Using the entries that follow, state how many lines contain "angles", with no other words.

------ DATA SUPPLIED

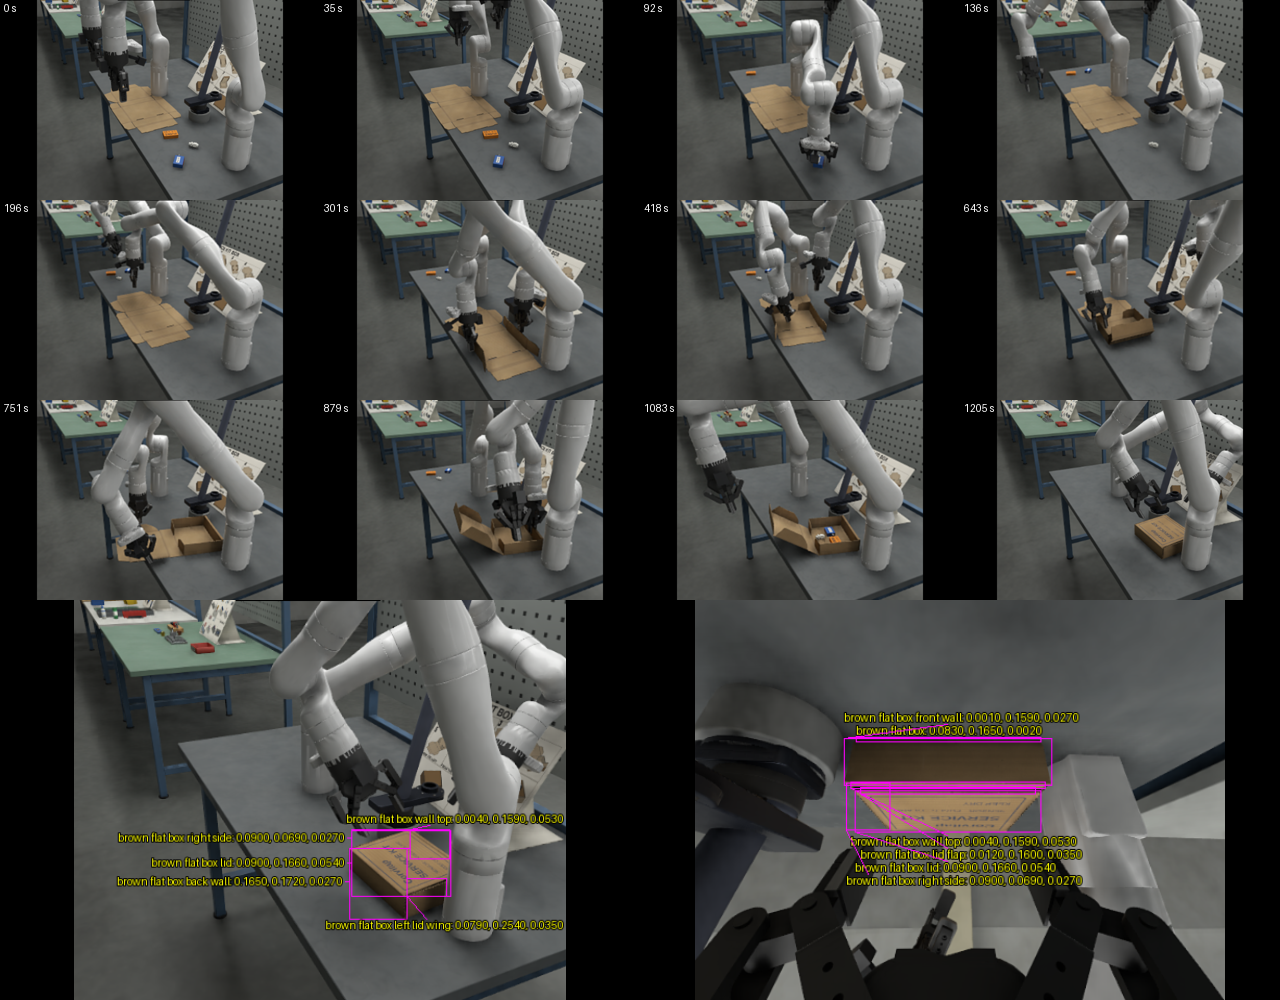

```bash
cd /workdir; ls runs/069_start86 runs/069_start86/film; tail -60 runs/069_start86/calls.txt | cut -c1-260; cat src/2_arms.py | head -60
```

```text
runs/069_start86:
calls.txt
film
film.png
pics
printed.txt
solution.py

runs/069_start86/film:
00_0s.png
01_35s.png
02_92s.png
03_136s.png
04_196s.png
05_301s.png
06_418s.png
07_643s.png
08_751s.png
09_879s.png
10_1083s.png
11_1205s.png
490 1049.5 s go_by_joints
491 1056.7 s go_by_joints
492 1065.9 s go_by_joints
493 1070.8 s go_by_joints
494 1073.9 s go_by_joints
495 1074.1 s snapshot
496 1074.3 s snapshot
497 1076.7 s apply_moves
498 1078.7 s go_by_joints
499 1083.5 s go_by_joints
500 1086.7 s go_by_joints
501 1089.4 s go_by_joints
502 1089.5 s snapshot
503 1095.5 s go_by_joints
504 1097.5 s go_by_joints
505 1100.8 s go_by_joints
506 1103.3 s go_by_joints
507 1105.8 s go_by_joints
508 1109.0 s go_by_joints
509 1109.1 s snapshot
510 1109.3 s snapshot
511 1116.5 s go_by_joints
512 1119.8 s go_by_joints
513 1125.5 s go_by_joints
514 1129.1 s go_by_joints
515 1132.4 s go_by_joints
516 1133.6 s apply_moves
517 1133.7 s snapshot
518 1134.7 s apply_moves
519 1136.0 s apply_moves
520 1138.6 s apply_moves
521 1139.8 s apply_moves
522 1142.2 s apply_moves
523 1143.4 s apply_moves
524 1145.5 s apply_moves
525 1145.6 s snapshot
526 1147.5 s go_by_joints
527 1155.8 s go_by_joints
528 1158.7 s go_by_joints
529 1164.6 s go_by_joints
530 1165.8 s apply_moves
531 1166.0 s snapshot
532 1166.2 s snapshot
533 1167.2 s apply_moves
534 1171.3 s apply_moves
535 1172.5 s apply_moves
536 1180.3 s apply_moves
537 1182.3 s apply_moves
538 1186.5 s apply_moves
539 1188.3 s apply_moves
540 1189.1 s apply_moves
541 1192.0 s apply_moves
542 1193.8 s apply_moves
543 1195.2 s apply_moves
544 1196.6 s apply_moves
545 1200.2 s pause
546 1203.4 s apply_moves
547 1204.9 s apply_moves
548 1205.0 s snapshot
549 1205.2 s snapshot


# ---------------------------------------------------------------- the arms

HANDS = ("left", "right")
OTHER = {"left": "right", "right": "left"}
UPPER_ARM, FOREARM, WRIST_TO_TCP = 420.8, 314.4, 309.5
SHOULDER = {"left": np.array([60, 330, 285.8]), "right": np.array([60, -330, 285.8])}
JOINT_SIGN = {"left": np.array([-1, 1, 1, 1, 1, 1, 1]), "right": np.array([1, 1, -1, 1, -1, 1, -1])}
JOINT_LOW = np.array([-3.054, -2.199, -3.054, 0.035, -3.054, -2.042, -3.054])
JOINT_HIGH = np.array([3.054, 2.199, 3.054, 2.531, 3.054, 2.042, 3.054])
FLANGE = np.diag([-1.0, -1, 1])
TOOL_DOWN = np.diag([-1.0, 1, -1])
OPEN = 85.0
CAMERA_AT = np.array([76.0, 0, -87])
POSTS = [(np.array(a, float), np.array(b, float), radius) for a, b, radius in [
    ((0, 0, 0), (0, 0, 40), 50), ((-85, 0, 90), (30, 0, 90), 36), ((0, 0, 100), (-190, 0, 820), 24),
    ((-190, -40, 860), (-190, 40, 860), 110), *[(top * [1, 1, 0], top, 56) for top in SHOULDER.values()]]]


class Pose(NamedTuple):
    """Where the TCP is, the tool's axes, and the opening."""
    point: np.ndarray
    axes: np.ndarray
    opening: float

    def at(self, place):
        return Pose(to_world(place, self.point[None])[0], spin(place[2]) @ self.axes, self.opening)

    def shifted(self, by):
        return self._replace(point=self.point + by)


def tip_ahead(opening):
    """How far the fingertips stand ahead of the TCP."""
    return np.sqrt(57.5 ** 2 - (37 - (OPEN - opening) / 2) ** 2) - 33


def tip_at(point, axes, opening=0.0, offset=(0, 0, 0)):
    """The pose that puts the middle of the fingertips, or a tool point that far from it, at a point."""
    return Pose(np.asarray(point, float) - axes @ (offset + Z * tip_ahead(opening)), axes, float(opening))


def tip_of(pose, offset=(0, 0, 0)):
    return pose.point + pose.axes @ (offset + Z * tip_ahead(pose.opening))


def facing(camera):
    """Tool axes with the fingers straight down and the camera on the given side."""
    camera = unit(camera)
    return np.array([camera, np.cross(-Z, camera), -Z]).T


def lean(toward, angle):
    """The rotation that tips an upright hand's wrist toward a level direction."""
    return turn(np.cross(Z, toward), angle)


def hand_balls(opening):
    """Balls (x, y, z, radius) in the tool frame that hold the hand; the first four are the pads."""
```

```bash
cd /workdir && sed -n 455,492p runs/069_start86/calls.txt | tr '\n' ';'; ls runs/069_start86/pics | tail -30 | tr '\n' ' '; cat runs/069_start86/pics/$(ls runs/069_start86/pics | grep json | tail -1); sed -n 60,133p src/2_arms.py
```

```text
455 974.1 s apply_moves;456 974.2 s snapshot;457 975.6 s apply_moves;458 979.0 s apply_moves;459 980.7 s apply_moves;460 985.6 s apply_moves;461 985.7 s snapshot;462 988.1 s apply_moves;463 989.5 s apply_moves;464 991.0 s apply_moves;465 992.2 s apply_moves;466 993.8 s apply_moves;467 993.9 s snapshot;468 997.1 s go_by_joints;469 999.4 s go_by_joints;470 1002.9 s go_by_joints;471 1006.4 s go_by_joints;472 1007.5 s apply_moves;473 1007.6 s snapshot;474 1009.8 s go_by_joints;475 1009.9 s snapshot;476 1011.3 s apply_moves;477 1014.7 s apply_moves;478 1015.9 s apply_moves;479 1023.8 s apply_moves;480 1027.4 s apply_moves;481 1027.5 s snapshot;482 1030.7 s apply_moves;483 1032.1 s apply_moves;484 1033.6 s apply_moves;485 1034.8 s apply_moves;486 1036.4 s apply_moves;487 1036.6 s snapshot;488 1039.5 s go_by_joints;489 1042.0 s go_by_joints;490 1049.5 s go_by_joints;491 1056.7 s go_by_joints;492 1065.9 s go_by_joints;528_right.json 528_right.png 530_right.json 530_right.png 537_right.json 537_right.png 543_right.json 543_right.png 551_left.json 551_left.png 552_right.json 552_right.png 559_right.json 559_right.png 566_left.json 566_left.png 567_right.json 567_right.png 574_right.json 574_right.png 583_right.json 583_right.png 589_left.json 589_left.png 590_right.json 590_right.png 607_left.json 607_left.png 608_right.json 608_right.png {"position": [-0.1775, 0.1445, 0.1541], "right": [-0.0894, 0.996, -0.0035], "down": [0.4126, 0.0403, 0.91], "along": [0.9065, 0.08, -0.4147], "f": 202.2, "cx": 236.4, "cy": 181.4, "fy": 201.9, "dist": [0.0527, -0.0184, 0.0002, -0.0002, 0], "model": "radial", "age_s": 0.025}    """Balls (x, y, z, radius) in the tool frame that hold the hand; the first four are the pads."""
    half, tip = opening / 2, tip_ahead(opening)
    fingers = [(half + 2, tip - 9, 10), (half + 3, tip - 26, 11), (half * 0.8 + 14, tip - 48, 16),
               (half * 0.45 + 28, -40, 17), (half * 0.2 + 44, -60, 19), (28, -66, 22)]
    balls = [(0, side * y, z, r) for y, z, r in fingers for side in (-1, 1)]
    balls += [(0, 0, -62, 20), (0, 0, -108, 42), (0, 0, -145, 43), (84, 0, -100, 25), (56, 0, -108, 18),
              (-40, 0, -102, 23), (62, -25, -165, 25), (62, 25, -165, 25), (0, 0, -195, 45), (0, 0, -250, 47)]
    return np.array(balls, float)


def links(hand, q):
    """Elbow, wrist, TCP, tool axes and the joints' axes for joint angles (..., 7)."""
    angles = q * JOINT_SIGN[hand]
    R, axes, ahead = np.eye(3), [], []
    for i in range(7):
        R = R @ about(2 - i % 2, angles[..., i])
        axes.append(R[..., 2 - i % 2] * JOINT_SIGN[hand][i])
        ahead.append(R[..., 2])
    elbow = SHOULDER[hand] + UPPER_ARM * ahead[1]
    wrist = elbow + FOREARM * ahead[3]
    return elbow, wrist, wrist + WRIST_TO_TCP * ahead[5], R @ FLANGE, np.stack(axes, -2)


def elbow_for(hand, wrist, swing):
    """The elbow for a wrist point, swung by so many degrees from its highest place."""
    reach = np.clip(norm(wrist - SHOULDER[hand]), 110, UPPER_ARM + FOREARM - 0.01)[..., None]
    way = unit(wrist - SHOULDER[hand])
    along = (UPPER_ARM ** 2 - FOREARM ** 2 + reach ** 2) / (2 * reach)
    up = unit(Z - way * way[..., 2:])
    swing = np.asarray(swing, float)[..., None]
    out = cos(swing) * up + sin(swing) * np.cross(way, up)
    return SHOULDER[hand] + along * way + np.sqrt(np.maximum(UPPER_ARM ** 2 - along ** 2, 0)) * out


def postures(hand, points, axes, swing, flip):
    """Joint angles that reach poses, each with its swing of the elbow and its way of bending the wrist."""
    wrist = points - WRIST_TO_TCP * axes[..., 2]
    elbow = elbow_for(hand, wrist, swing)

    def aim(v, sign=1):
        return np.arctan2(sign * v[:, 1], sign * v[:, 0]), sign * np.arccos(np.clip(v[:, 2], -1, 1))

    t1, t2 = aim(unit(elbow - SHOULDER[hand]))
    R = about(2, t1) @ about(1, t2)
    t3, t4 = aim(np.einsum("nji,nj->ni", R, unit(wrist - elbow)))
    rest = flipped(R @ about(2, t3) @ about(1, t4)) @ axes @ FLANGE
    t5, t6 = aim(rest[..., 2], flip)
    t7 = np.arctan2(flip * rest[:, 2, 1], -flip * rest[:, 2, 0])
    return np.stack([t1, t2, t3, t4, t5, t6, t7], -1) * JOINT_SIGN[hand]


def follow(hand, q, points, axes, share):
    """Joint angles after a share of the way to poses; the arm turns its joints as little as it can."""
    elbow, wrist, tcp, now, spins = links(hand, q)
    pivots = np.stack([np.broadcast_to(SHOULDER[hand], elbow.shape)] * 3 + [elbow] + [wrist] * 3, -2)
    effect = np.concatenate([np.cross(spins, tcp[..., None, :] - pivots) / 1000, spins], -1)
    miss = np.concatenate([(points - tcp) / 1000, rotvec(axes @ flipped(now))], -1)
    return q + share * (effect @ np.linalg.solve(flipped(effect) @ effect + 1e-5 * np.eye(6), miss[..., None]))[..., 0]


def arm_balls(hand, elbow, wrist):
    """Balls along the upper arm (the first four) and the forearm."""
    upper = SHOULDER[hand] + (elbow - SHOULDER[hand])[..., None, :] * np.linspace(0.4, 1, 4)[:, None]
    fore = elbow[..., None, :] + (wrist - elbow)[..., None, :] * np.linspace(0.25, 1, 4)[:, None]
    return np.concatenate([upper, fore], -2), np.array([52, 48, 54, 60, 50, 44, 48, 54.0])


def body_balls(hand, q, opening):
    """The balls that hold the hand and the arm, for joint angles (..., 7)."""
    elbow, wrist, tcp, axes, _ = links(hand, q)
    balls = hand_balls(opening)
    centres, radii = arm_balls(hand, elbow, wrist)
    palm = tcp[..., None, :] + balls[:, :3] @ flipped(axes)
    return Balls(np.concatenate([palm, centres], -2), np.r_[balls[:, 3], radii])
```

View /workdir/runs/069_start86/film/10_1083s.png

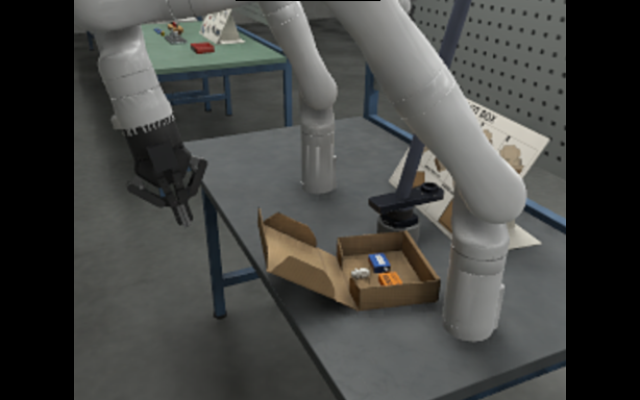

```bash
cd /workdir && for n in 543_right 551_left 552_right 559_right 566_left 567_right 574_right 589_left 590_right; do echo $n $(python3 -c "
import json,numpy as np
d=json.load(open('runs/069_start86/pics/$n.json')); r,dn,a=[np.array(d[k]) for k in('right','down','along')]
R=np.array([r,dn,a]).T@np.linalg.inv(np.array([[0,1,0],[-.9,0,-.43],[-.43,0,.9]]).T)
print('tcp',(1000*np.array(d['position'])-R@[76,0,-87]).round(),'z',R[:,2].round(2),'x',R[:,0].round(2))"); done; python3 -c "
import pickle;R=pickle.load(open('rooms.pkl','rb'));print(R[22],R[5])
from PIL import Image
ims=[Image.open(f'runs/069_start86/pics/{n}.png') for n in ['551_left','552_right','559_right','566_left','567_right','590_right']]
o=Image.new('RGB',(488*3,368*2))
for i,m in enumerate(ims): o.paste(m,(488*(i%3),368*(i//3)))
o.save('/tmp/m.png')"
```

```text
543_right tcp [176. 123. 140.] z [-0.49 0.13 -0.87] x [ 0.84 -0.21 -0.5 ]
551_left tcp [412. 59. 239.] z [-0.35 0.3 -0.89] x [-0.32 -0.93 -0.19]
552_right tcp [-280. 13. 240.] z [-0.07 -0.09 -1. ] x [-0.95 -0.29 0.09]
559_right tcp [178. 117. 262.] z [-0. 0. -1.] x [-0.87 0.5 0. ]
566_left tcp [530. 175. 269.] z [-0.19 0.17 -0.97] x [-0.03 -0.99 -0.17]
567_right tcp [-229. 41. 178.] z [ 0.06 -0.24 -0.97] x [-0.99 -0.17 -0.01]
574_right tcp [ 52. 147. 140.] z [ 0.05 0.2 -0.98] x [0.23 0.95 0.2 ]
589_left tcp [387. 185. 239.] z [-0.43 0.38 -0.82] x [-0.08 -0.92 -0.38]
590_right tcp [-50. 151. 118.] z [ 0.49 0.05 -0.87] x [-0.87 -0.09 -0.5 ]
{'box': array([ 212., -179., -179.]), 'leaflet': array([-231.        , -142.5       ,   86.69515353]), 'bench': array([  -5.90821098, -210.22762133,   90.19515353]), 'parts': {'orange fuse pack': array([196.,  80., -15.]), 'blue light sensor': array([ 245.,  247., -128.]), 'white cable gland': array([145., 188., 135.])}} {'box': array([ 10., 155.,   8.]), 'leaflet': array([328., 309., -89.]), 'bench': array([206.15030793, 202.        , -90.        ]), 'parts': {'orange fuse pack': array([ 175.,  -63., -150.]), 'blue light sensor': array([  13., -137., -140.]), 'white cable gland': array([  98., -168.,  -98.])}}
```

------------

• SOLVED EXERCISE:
6